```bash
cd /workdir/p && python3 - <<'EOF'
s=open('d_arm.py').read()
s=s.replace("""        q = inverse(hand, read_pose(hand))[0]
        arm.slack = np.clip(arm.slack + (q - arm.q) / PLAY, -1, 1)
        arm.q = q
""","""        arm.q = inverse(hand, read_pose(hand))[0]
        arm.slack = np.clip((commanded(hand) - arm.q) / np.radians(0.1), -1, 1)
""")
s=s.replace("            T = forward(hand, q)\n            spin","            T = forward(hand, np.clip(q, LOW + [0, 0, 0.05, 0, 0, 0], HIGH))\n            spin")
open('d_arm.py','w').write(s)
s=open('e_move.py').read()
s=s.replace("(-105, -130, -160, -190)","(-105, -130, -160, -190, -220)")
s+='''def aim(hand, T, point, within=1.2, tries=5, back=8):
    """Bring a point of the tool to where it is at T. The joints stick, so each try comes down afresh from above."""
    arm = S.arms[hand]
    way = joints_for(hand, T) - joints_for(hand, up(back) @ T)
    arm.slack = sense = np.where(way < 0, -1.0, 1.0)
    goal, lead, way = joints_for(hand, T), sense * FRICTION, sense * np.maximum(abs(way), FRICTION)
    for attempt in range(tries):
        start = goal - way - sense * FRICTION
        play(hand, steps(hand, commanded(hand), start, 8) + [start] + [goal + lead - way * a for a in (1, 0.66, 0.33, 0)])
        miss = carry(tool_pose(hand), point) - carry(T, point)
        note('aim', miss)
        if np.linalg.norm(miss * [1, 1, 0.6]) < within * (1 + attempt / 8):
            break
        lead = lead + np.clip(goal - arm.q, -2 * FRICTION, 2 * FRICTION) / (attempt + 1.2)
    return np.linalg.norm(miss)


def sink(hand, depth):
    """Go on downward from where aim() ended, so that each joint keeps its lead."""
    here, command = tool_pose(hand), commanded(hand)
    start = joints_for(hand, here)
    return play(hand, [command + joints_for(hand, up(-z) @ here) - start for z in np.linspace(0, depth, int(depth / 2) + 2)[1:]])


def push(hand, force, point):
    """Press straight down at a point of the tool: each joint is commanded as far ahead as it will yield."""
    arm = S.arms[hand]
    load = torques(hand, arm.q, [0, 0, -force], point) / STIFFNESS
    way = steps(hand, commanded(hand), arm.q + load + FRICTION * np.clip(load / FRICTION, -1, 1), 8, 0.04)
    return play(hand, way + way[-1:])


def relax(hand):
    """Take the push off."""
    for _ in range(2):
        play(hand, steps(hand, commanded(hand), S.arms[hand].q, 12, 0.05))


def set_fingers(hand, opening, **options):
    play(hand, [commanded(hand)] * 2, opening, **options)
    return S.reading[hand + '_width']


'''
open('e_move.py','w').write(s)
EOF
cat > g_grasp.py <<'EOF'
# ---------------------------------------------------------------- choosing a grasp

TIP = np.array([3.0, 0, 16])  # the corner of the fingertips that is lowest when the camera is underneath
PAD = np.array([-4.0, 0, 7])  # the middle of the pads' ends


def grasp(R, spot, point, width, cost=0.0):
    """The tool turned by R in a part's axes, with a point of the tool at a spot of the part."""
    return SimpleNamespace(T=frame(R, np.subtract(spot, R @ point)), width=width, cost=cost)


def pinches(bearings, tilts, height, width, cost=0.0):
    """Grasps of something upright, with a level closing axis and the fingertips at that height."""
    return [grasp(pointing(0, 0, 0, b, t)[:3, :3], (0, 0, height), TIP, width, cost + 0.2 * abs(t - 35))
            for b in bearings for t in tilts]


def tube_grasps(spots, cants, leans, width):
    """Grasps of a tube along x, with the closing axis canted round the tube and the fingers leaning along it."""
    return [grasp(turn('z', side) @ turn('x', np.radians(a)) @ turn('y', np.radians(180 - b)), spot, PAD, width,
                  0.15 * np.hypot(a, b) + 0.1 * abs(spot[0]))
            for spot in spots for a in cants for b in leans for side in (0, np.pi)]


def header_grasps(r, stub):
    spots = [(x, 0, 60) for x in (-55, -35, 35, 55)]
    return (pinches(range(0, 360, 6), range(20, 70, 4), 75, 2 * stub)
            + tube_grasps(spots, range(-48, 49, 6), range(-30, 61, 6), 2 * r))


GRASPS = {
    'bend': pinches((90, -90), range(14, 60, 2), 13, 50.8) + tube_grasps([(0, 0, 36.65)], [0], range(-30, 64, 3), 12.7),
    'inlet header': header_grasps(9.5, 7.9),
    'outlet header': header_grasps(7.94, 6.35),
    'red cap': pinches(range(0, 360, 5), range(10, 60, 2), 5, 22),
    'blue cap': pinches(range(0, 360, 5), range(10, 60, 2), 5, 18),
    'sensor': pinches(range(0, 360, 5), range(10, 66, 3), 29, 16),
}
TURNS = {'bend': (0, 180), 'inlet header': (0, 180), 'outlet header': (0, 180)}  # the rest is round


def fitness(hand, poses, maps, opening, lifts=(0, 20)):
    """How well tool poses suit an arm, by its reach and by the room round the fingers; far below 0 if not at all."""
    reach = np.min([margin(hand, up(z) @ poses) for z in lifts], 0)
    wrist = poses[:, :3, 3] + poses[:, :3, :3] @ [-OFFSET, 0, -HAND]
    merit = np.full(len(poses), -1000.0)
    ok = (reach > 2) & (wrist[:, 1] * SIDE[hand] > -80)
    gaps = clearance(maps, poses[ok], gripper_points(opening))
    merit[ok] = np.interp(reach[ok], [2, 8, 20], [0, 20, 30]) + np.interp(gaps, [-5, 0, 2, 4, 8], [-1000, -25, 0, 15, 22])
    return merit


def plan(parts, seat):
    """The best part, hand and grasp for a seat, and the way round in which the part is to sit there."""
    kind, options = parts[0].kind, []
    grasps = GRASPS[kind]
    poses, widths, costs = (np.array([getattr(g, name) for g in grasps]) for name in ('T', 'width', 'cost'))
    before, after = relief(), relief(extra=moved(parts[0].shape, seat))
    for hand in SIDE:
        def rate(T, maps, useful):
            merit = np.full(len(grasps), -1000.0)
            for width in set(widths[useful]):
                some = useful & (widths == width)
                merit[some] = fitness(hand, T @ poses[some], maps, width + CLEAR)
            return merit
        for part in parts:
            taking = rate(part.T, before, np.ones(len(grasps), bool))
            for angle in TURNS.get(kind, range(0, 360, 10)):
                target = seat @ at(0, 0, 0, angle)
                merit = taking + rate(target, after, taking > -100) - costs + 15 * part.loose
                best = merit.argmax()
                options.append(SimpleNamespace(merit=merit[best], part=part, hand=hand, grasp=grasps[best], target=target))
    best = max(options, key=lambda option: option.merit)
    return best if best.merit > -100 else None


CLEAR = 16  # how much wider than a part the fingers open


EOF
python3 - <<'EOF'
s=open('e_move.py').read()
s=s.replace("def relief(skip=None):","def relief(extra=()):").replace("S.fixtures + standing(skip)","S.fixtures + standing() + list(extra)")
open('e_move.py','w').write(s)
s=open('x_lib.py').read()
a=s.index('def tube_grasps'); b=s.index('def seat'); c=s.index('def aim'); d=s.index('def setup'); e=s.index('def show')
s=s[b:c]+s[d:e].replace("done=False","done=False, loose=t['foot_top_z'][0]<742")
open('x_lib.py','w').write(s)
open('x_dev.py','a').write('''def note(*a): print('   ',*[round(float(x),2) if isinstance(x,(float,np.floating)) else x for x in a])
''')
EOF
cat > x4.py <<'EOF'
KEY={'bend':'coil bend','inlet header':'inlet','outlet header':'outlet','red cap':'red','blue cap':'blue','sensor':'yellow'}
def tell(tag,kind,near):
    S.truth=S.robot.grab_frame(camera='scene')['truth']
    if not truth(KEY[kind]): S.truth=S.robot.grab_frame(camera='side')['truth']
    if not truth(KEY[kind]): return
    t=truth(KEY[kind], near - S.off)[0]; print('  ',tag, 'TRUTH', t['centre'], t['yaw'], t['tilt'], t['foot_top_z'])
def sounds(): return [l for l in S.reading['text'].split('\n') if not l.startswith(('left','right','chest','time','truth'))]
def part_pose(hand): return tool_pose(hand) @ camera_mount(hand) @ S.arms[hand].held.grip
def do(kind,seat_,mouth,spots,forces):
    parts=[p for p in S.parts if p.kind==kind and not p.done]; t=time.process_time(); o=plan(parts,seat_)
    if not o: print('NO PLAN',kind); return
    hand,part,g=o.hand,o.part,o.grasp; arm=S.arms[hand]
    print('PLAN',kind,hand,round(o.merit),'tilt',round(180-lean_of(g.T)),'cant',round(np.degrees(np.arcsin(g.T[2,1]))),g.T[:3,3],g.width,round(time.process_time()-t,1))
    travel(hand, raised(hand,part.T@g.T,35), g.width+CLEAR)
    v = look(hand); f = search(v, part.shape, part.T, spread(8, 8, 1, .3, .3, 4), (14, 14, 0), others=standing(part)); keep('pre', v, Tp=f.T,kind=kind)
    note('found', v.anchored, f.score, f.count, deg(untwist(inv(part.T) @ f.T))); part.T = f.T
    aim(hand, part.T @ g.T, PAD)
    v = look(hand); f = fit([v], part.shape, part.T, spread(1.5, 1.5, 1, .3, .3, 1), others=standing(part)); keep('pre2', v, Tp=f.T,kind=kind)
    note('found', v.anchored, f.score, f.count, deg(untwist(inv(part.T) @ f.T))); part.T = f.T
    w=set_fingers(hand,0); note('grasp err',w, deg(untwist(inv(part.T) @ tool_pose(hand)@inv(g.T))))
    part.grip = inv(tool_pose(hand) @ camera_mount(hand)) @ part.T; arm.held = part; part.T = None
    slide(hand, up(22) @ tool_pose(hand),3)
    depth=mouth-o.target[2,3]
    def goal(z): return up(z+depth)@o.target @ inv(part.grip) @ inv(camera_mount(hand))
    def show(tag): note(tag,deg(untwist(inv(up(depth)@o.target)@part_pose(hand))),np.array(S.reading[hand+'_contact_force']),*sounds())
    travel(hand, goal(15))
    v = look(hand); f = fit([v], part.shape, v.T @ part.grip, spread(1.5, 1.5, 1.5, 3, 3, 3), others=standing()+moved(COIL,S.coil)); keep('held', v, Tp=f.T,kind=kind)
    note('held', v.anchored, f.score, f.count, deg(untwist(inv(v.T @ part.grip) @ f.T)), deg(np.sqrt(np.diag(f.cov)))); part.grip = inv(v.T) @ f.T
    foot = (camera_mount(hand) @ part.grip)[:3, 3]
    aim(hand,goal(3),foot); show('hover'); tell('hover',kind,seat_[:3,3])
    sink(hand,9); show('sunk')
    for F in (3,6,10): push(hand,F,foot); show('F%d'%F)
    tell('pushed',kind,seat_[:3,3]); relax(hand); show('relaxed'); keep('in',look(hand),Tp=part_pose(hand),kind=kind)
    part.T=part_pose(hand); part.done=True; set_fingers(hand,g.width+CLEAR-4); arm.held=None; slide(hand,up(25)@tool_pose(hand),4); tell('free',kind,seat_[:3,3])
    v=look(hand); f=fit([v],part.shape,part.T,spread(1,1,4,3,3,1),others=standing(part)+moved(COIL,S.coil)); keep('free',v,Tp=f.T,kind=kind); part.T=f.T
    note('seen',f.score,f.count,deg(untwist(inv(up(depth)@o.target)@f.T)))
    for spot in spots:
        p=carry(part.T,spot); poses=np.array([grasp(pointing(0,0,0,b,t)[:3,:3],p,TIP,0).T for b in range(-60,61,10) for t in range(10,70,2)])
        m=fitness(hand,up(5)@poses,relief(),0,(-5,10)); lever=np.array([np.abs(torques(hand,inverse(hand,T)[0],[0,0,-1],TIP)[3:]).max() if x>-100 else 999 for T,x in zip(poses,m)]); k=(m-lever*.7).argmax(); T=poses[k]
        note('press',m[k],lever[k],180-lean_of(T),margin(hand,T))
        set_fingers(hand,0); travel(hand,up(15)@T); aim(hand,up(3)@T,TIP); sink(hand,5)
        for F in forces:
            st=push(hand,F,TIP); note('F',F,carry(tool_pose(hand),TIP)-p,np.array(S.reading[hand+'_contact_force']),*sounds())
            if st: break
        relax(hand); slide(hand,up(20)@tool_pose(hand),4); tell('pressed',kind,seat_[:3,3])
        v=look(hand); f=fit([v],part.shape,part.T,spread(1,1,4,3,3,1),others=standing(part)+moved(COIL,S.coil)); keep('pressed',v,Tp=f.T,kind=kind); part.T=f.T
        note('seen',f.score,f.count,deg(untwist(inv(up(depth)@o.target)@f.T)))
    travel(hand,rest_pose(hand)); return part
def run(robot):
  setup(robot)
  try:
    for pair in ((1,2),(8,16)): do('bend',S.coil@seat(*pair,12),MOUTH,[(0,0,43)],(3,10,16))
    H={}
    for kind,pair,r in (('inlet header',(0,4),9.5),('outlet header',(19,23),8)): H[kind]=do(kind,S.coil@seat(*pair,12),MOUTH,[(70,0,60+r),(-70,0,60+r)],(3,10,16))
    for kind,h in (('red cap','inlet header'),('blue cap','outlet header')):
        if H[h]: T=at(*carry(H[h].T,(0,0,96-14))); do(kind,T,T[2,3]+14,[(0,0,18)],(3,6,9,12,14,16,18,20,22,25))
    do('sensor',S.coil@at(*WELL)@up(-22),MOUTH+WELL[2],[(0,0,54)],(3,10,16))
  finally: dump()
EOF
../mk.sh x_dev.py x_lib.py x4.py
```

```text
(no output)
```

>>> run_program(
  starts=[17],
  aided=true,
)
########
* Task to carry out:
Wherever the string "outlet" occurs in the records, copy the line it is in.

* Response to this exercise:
    'outlet header': header_grasps(7.94, 6.35),
TURNS = {'bend': (0, 180), 'inlet header': (0, 180), 'outlet header': (0, 180)}  # the rest is round
KEY={'bend':'coil bend','inlet header':'inlet','outlet header':'outlet','red cap':'red','blue cap':'blue','sensor':'yellow'}
    for kind,pair,r in (('inlet header',(0,4),9.5),('outlet header',(19,23),8)): H[kind]=do(kind,S.coil@seat(*pair,12),MOUTH,[(70,0,60+r),(-70,0,60+r)],(3,10,16))
    for kind,h in (('red cap','inlet header'),('blue cap','outlet header')):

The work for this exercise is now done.